Hanwha continues to set the standard for high performance surveillance technologies as one of the security industry’s first manufacturers to incorporate H.265 compression into its products. The company was one of the earliest adopters of the standard having recognized the ability of H.265 to further increase the value proposition for its leading lines of IP and megapixel cameras.

To help end users transition to H.265 technologies, Hanwha cameras employ a triple codec that enables simultaneous streaming of H.265, H.264 and MJPEG formats. With this, video can be recorded and viewed in different formats; it also facilitates integration with third-party systems that do not yet support H.265, allowing users to deploy the industry’s best cameras with migration to H.265 once VMS support is provided.

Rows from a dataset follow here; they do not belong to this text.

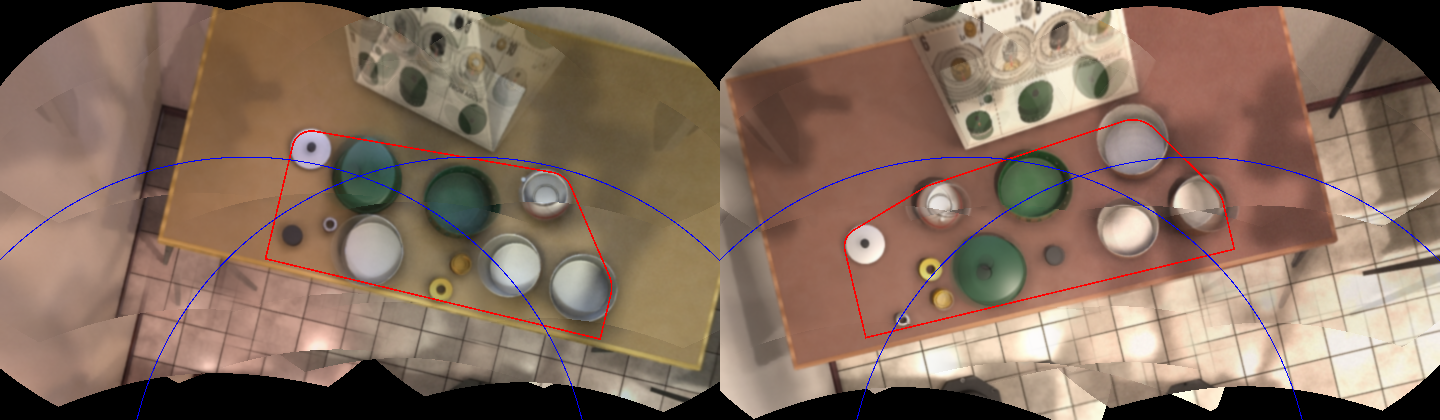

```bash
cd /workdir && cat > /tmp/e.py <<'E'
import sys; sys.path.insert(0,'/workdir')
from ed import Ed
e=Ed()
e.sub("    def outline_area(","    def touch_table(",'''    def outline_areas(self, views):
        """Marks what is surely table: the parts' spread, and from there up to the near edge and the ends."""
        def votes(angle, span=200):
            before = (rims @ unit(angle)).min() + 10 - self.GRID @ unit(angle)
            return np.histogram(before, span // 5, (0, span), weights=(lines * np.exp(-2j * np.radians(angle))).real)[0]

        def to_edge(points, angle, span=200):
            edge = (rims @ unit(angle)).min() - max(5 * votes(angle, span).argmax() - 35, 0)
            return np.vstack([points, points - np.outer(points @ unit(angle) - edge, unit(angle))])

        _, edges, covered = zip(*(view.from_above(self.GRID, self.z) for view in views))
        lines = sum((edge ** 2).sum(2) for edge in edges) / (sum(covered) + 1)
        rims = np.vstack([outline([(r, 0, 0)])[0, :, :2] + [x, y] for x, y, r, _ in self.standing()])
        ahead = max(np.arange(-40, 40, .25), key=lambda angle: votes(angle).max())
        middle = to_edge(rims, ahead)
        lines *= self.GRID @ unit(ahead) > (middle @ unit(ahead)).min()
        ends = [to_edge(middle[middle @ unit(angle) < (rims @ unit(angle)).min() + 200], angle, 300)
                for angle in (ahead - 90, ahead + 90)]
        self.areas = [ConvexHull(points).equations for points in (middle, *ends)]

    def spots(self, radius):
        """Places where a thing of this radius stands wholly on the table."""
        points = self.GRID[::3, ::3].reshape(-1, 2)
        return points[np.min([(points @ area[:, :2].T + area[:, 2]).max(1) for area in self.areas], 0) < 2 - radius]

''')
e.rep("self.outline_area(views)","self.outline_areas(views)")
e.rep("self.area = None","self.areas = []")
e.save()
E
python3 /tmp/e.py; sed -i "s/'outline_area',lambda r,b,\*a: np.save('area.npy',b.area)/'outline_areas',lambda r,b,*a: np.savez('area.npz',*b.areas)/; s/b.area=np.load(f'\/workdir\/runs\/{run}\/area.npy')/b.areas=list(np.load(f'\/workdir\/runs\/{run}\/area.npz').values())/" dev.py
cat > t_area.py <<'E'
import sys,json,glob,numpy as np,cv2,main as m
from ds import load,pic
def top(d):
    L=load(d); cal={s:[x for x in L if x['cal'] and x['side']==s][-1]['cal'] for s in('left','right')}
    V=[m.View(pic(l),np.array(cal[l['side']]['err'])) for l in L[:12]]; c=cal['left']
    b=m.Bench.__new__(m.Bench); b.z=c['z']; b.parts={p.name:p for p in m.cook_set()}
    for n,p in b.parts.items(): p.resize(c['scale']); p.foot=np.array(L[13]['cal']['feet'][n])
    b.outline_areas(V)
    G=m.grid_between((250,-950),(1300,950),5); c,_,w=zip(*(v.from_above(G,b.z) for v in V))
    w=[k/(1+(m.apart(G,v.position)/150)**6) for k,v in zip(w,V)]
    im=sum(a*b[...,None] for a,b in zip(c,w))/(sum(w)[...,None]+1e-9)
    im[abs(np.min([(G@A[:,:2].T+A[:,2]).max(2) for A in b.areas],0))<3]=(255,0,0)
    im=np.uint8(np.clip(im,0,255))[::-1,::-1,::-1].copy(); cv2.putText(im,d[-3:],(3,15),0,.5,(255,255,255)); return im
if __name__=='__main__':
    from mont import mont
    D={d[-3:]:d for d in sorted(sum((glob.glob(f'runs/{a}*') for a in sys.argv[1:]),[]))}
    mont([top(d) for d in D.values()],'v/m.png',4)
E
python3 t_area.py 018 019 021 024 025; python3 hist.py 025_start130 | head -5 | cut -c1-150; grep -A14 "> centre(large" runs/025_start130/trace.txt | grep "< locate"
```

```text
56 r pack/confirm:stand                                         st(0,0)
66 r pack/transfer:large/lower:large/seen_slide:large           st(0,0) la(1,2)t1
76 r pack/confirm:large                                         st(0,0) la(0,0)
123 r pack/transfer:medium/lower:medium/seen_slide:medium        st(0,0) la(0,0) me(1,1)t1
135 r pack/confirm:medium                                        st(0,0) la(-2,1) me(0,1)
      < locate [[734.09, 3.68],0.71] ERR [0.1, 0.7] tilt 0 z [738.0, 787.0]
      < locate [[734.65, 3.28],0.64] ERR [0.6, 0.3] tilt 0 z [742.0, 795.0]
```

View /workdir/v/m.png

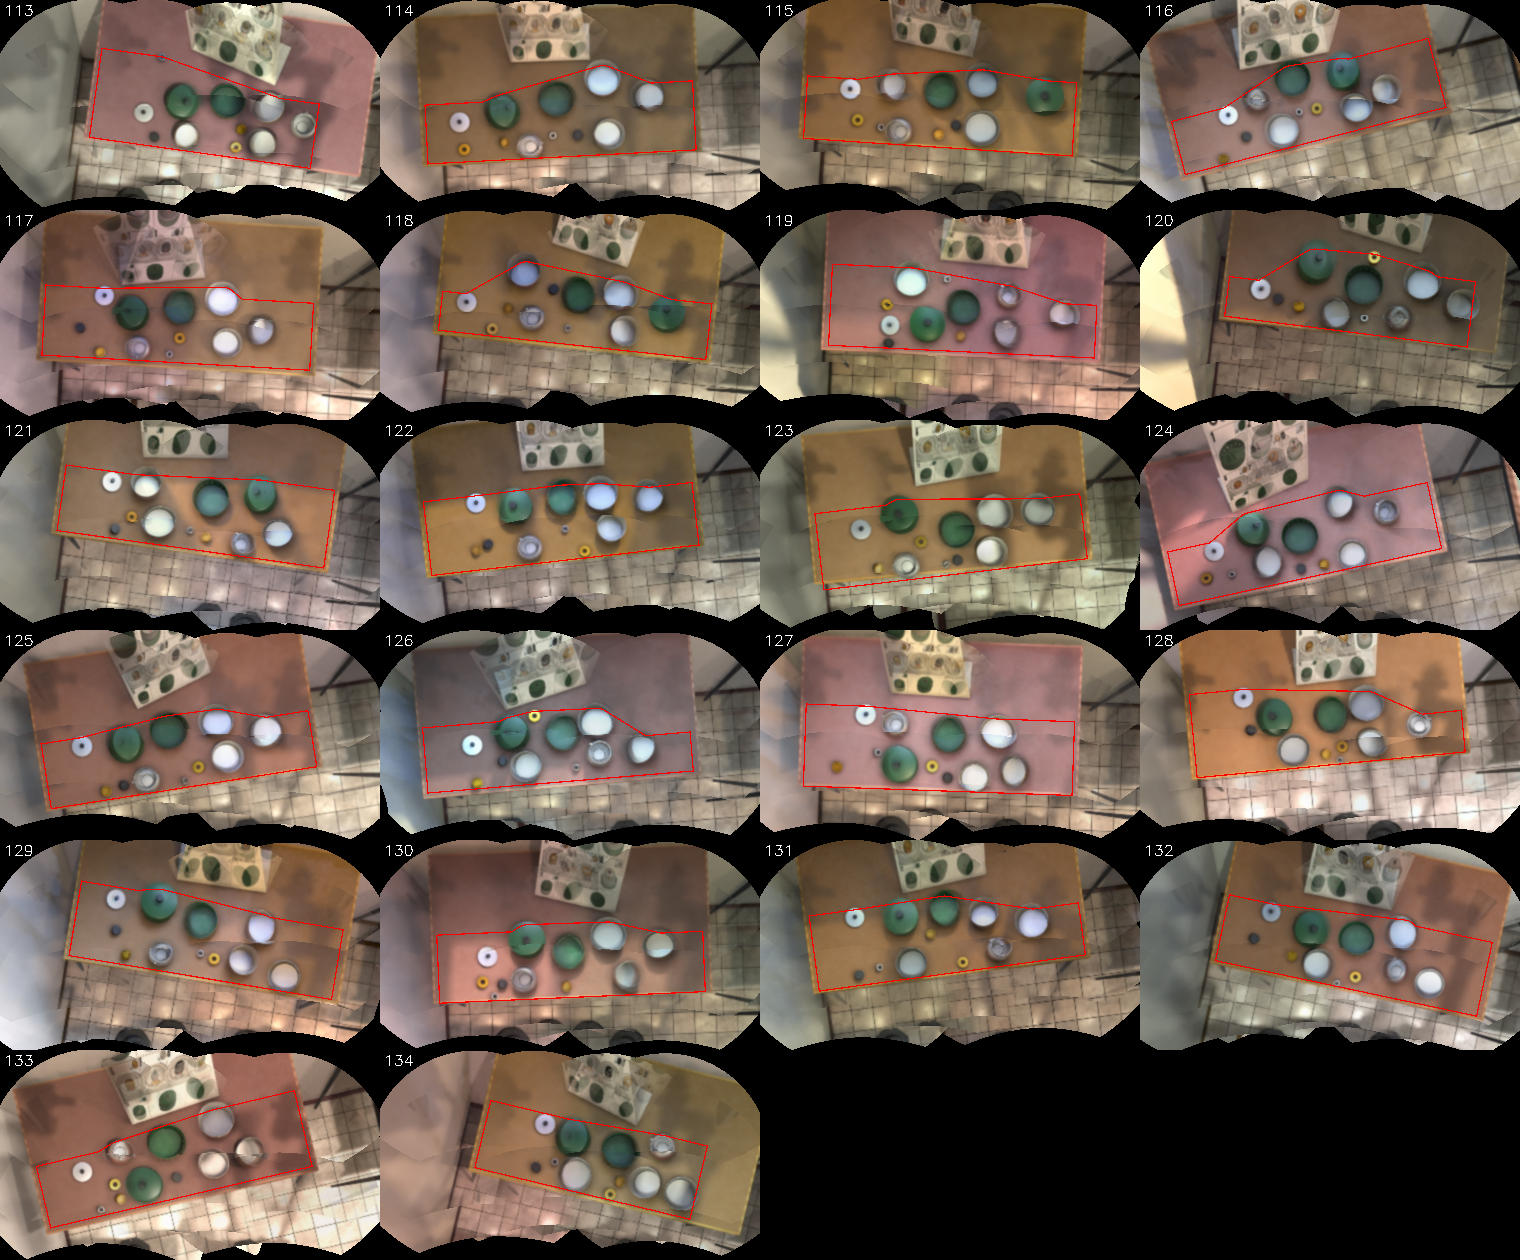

Additionally, by applying Hanwha’s WiseStream II compression technology codec to H.265 and H.264, users can benefit from significantly reduced bandwidth consumption and storage requirements. WiseStream can automatically and dynamically identify and generate high-quality images of areas of motion within a scene while applying greater compression to background areas. WiseStream can also dynamically adjust the I-Frame interval of video depending on the scene, motion present and network activity.

For example, the 4K WiseNet Premium Series supports WiseStream and H.265 coding technology to provide large images for video surveillance using the same data bandwidth as a 1080p full HD legacy system using H.264 coding.

Hanwha cameras currently featuring H.265 compression include the WiseNet P Series; the WiseNet Q Series; the SNV-8081R 5 Megapixel Vandal-Resistant Network IR Dome Camera; and the SNO-8081R 5 Megapixel IR Bullet Camera. Hanwha is incorporating H.265 compression into all of its IP megapixel camera introductions.

Hanwha also offers several H.265 NVRs which have been designed to enable users to gain maximum benefit from their investment in Wisenet cameras by taking advantage of the very latest network video recording technology.

Conclusion

There is value in having better quality images and fast frame rates but the related increases in bandwidth and storage requirements often make it difficult for organizations with limited budgets to take advantage of higher quality video deployments. H.265 represents another leap forward in video compression technology and offers the potential to reduce these costs and make 4K and other higher-resolution video formats more accessible for security applications.

With H.265, the professional security market will continue to develop and deploy more advanced high-resolution, high-performance cameras, and users will be able to send more video data over their existing infrastructure, or achieve the same information content with less infrastructure. The professional security market benefits from this important technical achievement.